Is there any need for further regulation?

22.19 The Inquiry asked whether, in the specific context of genetic registers, federal, state and territory privacy laws provide an adequate framework for protecting the privacy of genetic samples and information.[24]

22.20 One submission raised concerns about the privacy of information contained on a Huntington’s disease genetic register.[25] The submission stated that identifying information had been transferred in the 1980s from a research institute to a Brisbane hospital, without the knowledge or consent of the individuals to whom the information related.

22.21 The Privacy Act would generally require consent to be obtained prior to such a transfer of health information.[26] However, if the organisations involved are state authorities,[27] the Privacy Act may not apply to the collection or disclosure of the information being transferred[28]—emphasising the need for harmonisation of federal, state and territory privacy laws (see Chapter 7).

22.22 The Inquiry has not been made aware of any other specific concerns about the privacy of genetic samples and information held on genetic registers. The HGSA observed that, in fact, there are very few genetic registers in Australia at the present time and that ‘participation in such registers is with consent’. The HGSA considered that

professional ethics/codes of conduct and mechanisms for censure of health professionals, the Privacy Acts and associated penalties for breach, State privacy laws/regulations, guidelines from the NHMRC and other bodies, the risk management practices of hospitals and the common law appear to provide adequate protection for genetic information collected in the context of genetic registers.[29]

22.23 A similar view was expressed by the Centre for Law and Genetics, which stated that it was not aware of any specific breaches of privacy in dealings with established genetic registers governed by the NHMRC Guidelines for Genetic Registers. The Centre considered that genetic registers and their operation should remain under the regulation of codes of ethical practice.[30]

22.24 However, submissions have focused on a number of practical problems concerning the way in which the Privacy Act and other privacy legislation may overly constrain the operation of genetic registers and the conduct of genetic counselling. These concerns are discussed below in relation to the collection, de-identification, use and disclosure of information on genetic registers.

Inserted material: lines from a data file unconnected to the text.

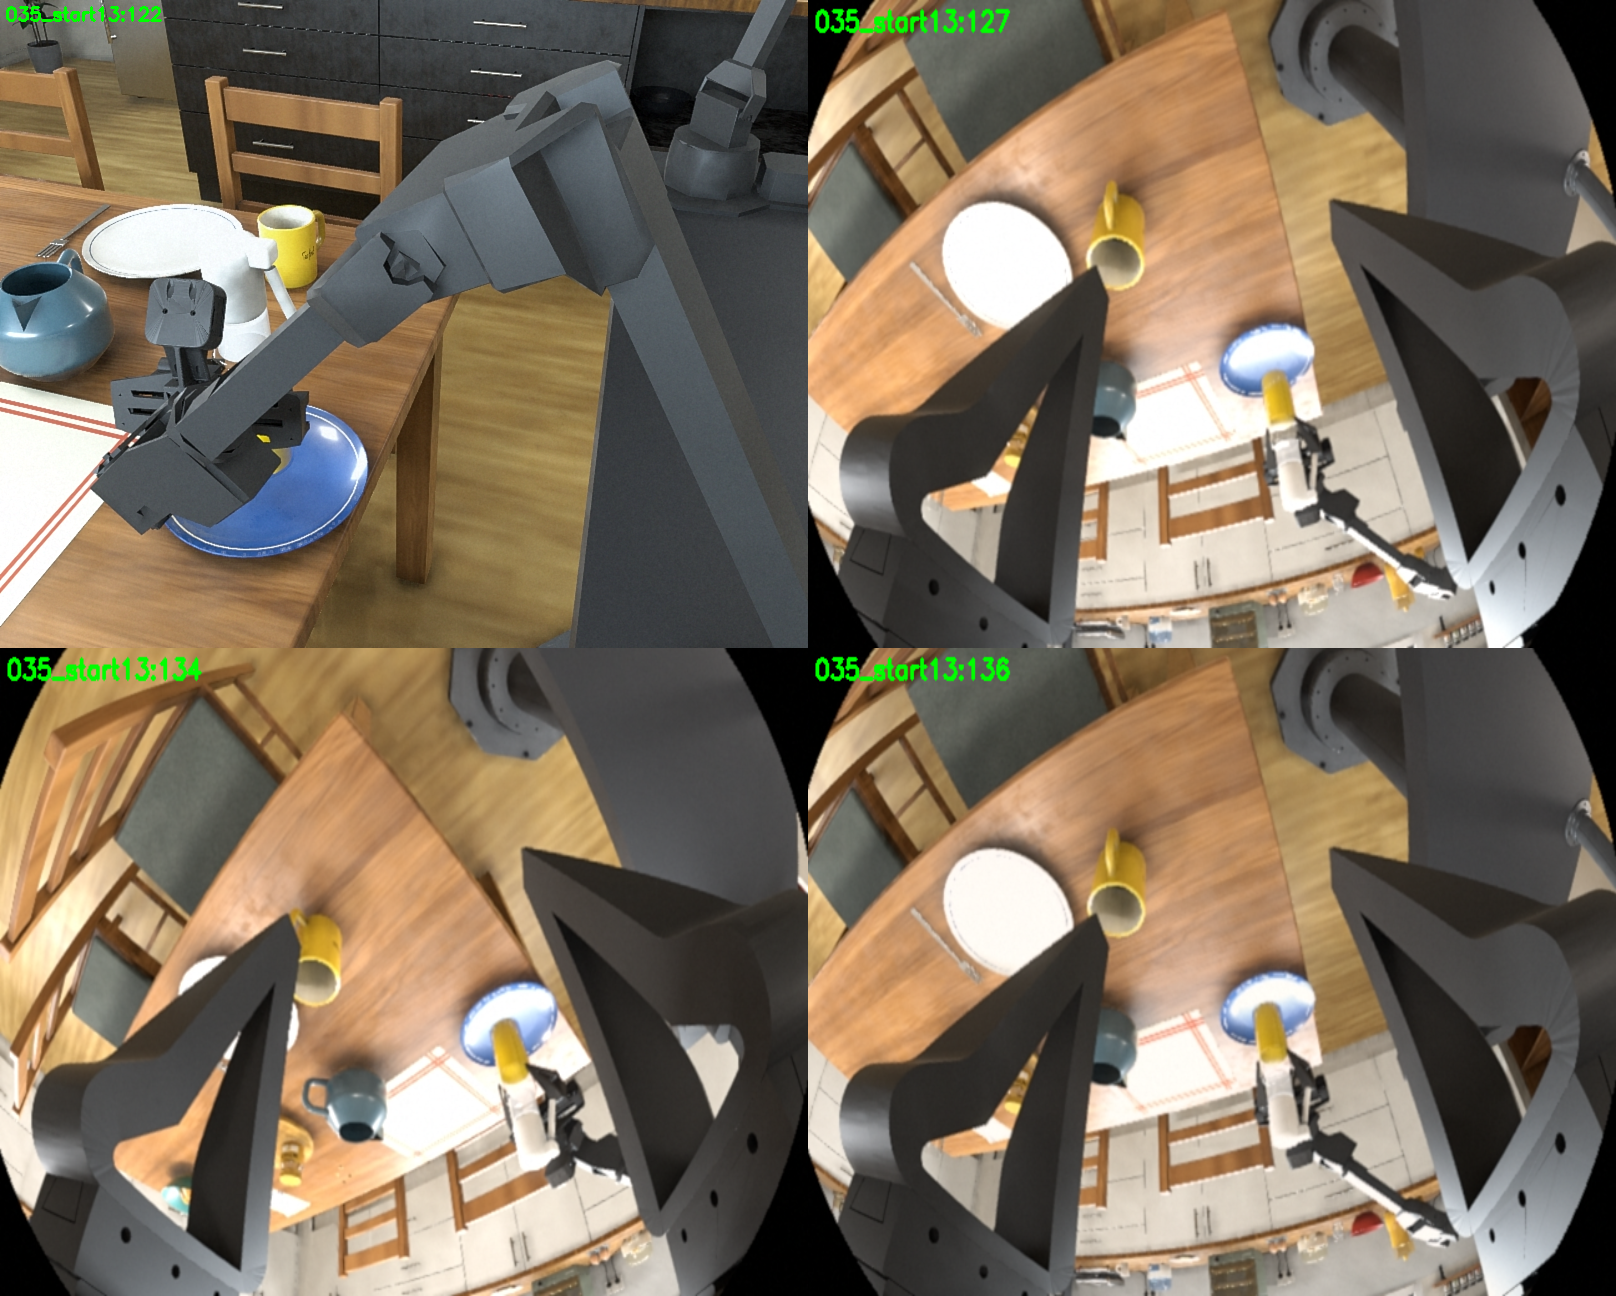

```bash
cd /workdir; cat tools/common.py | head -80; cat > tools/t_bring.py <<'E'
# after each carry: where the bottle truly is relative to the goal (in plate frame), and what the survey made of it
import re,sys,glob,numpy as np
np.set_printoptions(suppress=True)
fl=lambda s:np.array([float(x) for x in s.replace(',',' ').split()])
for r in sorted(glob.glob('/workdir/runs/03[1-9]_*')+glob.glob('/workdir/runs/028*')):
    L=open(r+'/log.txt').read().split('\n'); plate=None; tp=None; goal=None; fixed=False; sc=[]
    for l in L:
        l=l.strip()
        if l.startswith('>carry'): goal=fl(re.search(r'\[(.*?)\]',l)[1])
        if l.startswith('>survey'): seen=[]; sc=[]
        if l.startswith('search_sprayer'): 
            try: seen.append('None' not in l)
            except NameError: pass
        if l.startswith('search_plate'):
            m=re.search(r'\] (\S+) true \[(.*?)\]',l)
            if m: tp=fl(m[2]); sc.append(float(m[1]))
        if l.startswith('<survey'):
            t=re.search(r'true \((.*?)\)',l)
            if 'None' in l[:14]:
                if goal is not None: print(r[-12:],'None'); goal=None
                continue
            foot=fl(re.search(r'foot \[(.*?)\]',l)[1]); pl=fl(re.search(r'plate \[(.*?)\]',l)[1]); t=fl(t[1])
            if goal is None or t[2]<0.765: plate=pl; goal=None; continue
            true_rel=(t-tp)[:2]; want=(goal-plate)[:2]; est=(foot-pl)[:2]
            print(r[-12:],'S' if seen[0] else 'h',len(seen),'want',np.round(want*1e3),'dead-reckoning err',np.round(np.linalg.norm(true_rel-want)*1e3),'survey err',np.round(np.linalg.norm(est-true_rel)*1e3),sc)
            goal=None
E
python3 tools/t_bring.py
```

[24] Australian Law Reform Commission and Australian Health Ethics Committee, Protection of Human Genetic Information, IP 26 (2001), ALRC, Sydney, Question 9–2.

[25]Confidential Submission G126CON, 12 March 2002.

[26] Or, at least, prior to the collection of the information by the new organisation: see Office of the Federal Privacy Commissioner, Guidelines on Privacy in the Private Health Sector (2001), OFPC, Sydney, 47–48.

[27] In terms of the Privacy Act 1988 (Cth) s 6C(3).

[28] Depending on where registers are established and maintained, state or territory privacy legislation may apply.

[29] Human Genetics Society of Australasia, Submission G050, 14 January 2002.

[30] Centre for Law and Genetics, Submission G048, 14 January 2002.